Chicago Schools Face $732M Deficit: Classroom Cuts, Focus on Special Ed Staffing

May 12, 2026
Chicago Schools Face $732M Deficit: Classroom Cuts, Focus on Special Ed Staffing
  • To address the shortfall, CPS plans to reduce regular classroom teachers next year, which will raise class sizes as part of deficit mitigation.

  • The staffing shifts will be driven by changes to the district’s staffing allocation formulas.

  • Analysts and stakeholders question whether city funding will remain adequate, with Civic Federation and CTU urging state action to protect school funding amid other competing costs.

  • A needs-based budgeting approach faces strain in lean times, risking larger schools absorbing more cuts due to enrollment shifts and staffing formulas.

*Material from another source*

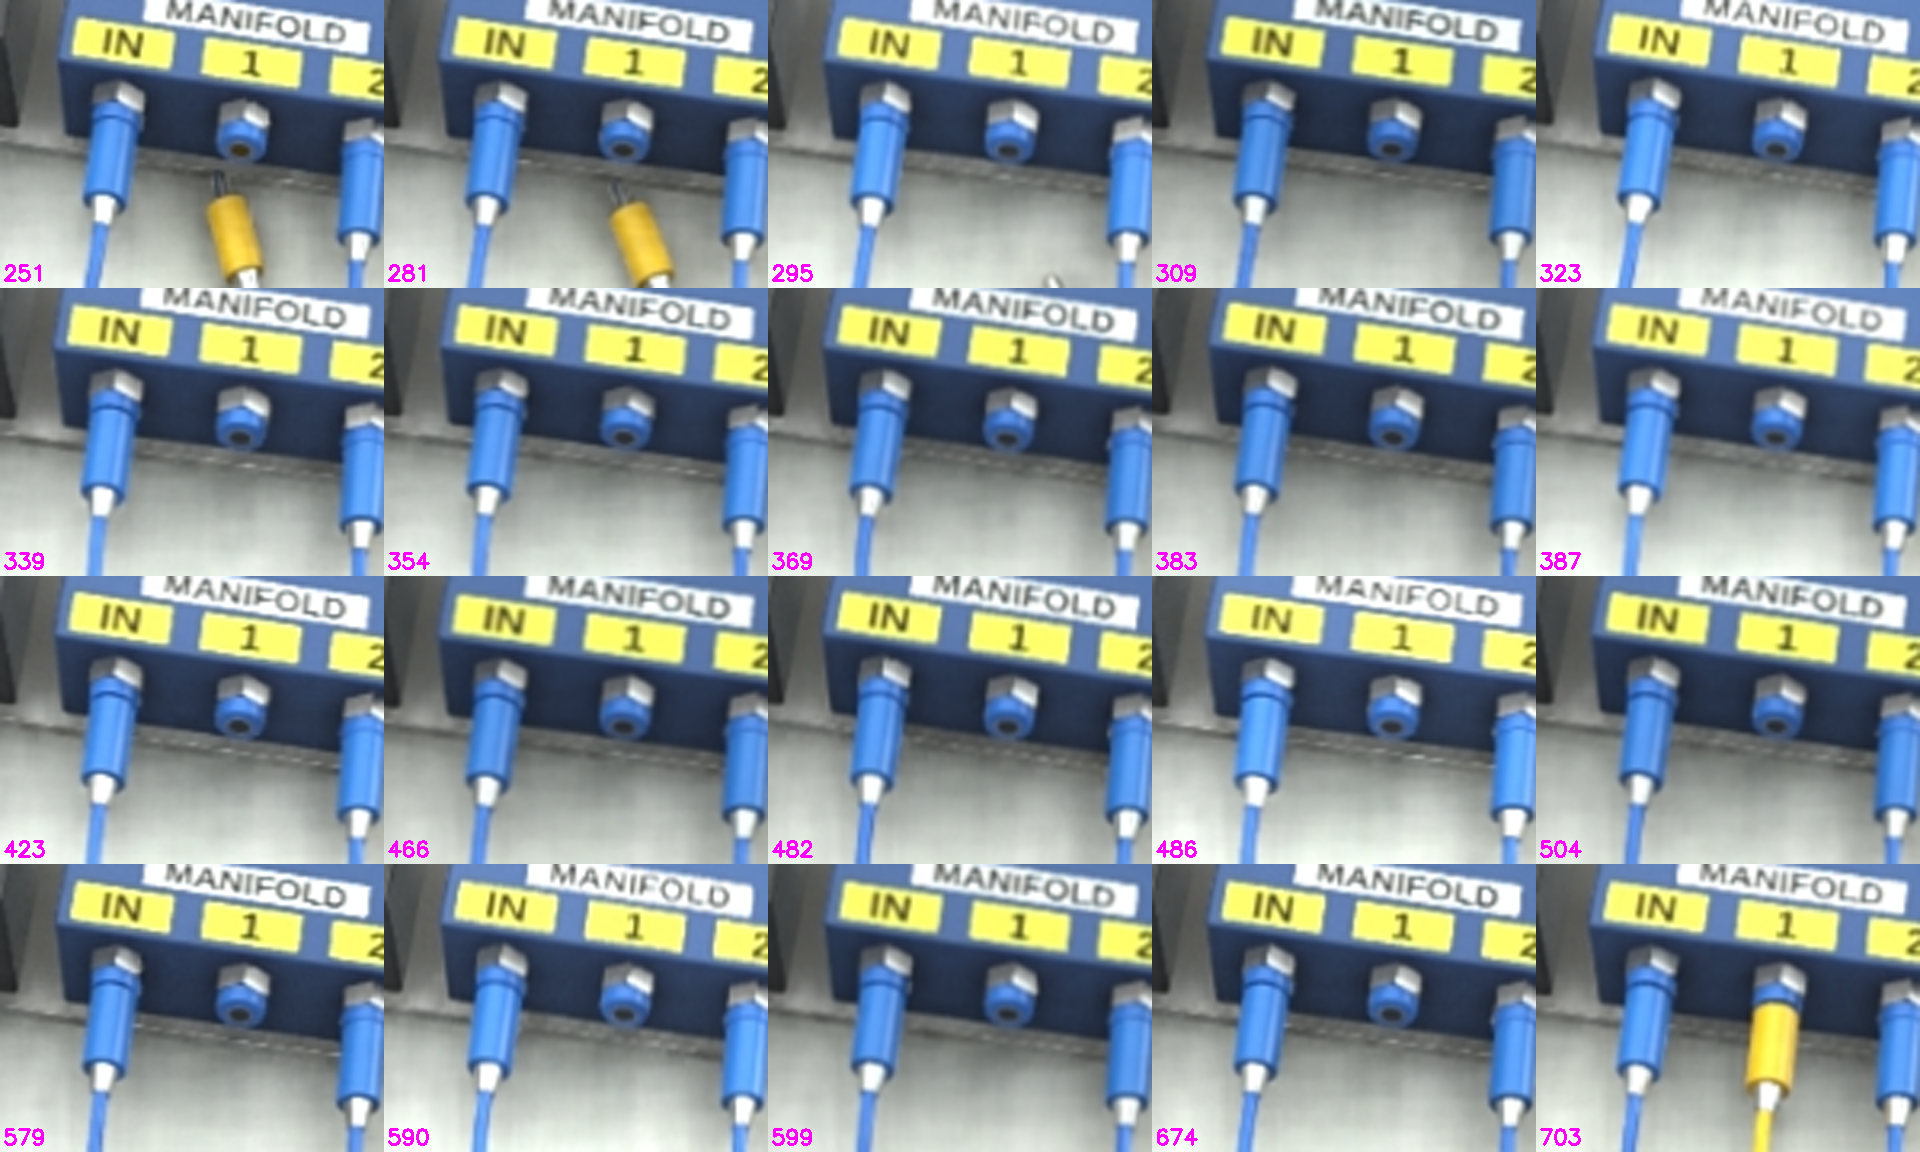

  • Regardless of scenario, cuts at the school level are expected, challenging the approach that uses an Opportunity Index to guide funding, which has widened gaps between larger and smaller schools.

  • The district will raise the student-to-teacher funding ratio by one per grade level, resulting in higher teacher-to-student ratios, with high-poverty elementary schools slated for 1 teacher per 23 students next year.

  • Chicago Public Schools is confronting a projected deficit of about $732.5 million for the 2026-27 year, prompting cuts to campus funding while increasing focus on special education staffing.

  • District officials reiterate a commitment to staffing goals for high-needs schools and a recovery-supportive model, while recognizing that budget cuts will affect teaching and student-support roles.

  • Budget planning remains contingent on Local School Council decisions, with final school-level budgets due by June and the district budget not finalized until mid-summer; further cuts may appear in central offices and networks.

  • Central-office and network budgets, as well as discretionary spending decisions by principals and LSCs, will be clarified closer to mid-summer as plans remain preliminary.

  • Some smaller schools may lose assistant principals, while there are planned increases for special education teachers, classroom aides, and therapists, though specific figures are not disclosed.

  • Officials stress that released information is preliminary and school-level budgets can change as principals and LSCs allocate discretionary funds to protect classrooms, with central office figures to be disclosed later.